Как видим, для Леонтьева — это не насилие над волей, а внутреннее состояние воли, эктропия, если воспользоваться более поздним термином, т. е. организованность, противостоящая энтропии, распаду. Структура общества тоже подвержена распаду, когда структуру общества подменяет толпа, масса.

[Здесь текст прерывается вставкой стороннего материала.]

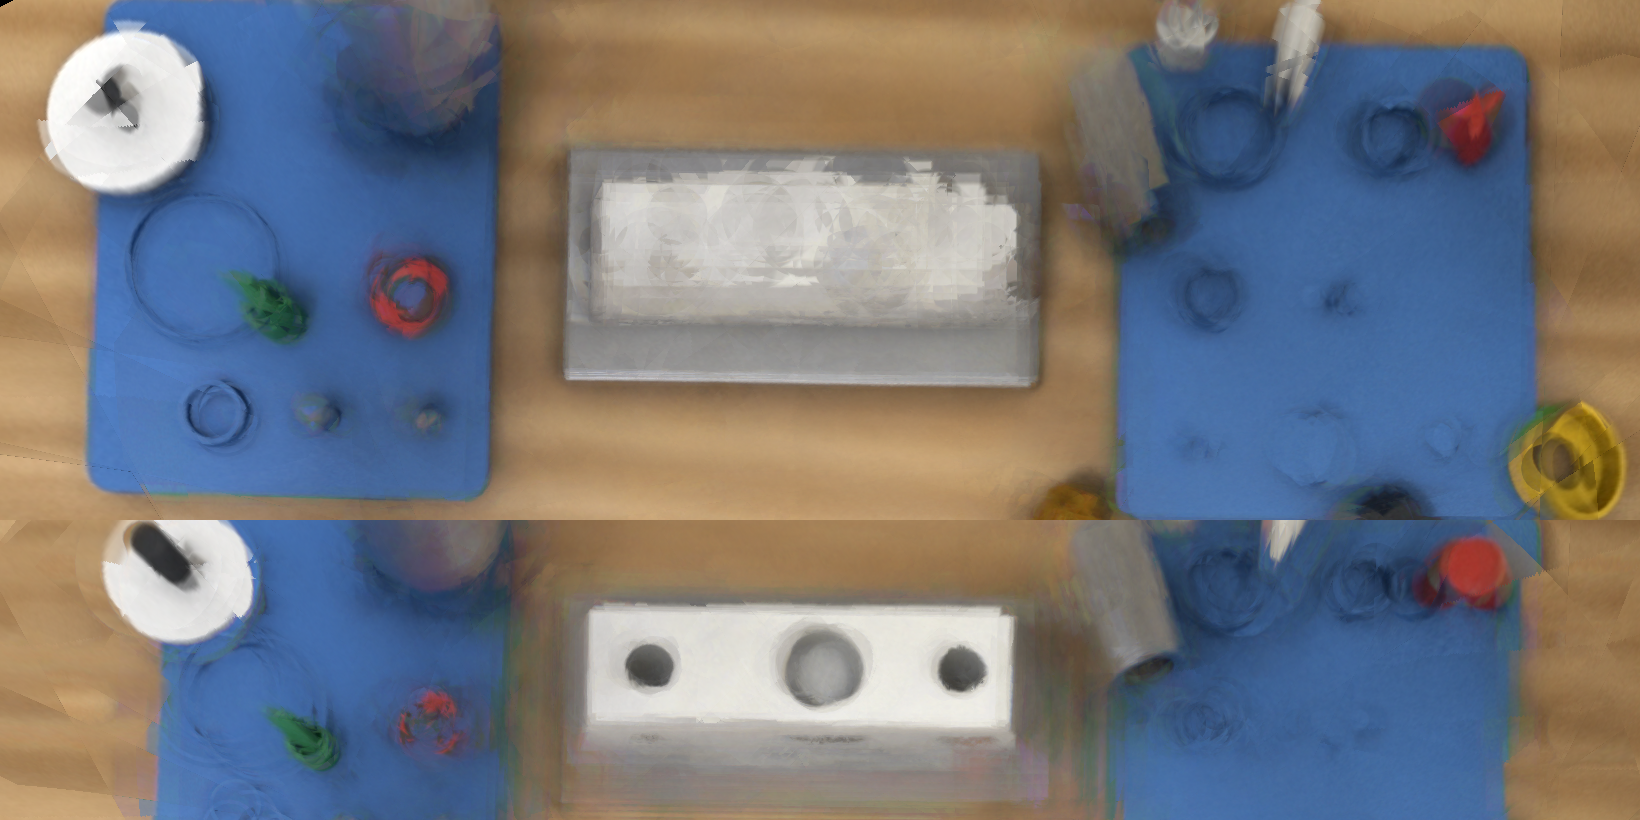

Соловьев написал, что Леонтьев ненавидел массы: «Он даже слишком много настаивал на своем враждебном отношении к толпе, на своей ненависти к демократизму, или, как он выражался, к хамству. Но действовать на толпу можно или угождая ей, или забывая про нее, а никак не питая к ней ненависти»[234]. А массы в результате, чтобы удержаться, рождают истинный деспотизм, где жизнь человека теряет ценность, лишь бы сохранилась толпа. Возникают большевизм, нацизм, фашизм. Россия слаба без византийской организующей идеи, «калужское тесто», по определению Кавелина. Тесто, из которого можно лепить что угодно. Византизм слабеет, а, стало быть, Россия на грани катастрофы. Не случайно предсказывал Леонтьев, что Россия из своих недр должна родить антихриста: русский мыслитель угадал восстание масс как предпосылку слома христианства, а стало быть, и устранения механизма, гуманизировавшего человечество. Христос пришел ко всем, но повел за собой лишь избранных. Но на историческую арену выходят массы. И потому, как полагал он, «замедление всеобщего предсмертного анархического и безбожного уравнения <…> необходимо для задержания прихода антихриста»[235]. Кто же может задержать антихриста? Он внимательно прислушивался к проповеди Вл. Соловьева об объединении папства и русского самодержавия, готов был поддержать даже католицизм, папу, но много больше он надеялся на государство.